JAKARTA – Tim Advokasi untuk Demokrasi (TAUD) melaporkan kasus penyiraman air keras terhadap aktivis KontraS, Andrie Yunus, ke Bareskrim Polri menggunakan laporan tipe B, yang berarti laporan langsung oleh pihak korban. Pelaporan ini merupakan tindak lanjut dari pelimpahan bukti dan petunjuk dari Direktorat Reserse Kriminal Umum Polda Metro Jaya kepada Pusat Polisi Militer (Puspom) TNI terkait perkara tersebut.
“Jadi kami hari ini menindaklanjutinya dengan membuat laporan tipe B atau laporan langsung dari korban yang diwakilkan oleh TAUD, memberikan laporan ini kepada Mabes Polri, terutama ke bagian Pidana Umum,” kata Koordinator KontraS, Dimas Bagus Arya kepada wartawan di Mabes Polri, Jakarta Selatan, Rabu (8/4/2026) malam.
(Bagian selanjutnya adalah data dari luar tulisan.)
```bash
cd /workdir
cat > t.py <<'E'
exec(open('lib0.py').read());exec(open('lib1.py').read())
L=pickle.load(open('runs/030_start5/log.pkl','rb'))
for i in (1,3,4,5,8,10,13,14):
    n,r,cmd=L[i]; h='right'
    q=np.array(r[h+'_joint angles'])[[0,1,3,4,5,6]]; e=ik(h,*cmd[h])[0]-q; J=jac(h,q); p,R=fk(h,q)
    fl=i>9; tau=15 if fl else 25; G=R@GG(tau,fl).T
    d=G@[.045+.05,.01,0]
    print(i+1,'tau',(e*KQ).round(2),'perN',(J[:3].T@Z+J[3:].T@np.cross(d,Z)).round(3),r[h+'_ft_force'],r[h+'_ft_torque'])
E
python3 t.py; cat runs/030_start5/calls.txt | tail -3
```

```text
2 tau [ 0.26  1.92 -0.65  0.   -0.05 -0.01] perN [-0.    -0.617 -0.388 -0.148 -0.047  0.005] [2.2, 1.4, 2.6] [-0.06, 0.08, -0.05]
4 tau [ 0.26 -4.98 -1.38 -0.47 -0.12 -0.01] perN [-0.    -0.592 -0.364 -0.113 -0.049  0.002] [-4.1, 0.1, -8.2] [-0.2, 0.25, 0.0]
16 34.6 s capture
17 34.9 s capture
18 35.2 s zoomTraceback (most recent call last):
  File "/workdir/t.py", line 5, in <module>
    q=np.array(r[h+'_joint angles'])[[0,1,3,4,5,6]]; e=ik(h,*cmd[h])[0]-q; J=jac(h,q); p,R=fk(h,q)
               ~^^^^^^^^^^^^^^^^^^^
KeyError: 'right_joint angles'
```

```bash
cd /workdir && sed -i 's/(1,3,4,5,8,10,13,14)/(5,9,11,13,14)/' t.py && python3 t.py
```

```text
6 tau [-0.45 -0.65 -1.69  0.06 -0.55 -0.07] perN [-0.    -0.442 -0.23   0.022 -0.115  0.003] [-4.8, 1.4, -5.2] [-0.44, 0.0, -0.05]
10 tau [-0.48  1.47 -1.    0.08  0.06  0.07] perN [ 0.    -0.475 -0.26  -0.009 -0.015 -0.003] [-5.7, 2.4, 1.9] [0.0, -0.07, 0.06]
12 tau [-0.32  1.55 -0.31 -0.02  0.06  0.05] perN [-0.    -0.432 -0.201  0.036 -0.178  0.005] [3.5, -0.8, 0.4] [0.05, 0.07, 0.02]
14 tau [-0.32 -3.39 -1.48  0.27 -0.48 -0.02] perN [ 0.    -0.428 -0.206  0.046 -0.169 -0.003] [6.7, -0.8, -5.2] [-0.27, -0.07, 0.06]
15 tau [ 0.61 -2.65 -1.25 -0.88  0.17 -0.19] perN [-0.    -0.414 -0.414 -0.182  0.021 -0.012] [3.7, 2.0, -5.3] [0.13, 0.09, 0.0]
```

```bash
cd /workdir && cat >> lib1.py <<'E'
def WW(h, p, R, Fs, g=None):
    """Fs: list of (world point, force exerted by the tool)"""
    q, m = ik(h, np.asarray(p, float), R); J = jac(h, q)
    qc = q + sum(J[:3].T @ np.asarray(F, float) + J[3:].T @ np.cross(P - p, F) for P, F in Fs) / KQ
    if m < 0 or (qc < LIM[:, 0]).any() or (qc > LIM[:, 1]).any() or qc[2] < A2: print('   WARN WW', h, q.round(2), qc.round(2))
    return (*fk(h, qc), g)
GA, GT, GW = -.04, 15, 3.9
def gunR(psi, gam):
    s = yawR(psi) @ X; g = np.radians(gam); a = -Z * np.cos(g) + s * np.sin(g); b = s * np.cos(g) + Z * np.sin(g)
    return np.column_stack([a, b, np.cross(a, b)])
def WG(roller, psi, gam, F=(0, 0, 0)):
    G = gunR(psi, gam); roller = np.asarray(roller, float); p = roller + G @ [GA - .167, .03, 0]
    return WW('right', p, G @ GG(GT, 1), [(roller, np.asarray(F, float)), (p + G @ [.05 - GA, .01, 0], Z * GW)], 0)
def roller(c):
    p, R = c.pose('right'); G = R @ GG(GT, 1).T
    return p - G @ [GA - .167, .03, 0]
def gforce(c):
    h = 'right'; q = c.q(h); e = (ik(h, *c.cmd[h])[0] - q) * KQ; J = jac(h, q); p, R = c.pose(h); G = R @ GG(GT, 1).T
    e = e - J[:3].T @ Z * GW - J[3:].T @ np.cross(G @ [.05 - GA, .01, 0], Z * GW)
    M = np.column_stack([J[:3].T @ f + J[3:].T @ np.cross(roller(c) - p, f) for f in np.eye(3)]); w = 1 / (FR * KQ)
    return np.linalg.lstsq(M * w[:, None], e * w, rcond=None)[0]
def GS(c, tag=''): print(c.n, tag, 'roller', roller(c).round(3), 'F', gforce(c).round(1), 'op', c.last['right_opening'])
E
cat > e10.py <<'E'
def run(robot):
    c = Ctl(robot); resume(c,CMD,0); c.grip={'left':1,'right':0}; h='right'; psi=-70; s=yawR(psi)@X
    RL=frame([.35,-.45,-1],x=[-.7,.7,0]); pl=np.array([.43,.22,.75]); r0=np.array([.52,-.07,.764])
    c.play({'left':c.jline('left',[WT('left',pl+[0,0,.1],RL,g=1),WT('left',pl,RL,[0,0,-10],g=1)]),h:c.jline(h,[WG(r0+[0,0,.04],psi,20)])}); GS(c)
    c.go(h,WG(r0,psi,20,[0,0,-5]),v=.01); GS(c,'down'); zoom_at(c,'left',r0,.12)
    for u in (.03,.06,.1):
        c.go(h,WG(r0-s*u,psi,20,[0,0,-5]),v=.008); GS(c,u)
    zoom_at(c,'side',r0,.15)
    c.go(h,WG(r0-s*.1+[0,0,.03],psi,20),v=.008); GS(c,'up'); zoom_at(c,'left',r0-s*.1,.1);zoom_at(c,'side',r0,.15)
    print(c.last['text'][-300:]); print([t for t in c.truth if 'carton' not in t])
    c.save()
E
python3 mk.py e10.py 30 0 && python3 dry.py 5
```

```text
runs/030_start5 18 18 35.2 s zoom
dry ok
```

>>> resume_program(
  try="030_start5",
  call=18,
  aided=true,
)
Dalam laporannya, TAUD memasukkan dugaan tindak pidana percobaan pembunuhan berencana, selain juga menggunakan konstruksi pasal terkait tindak pidana terorisme.
“Pasal yang kami sampaikan dalam laporan adalah Pasal 459 terkait percobaan pembunuhan berencana. Kami juga menanggapi pernyataan Presiden Prabowo bahwa tindakan yang menimpa Andrie merupakan bagian dari tindak terorisme, sehingga kami menggunakan konstruksi pasal pidana terorisme,” ujarnya.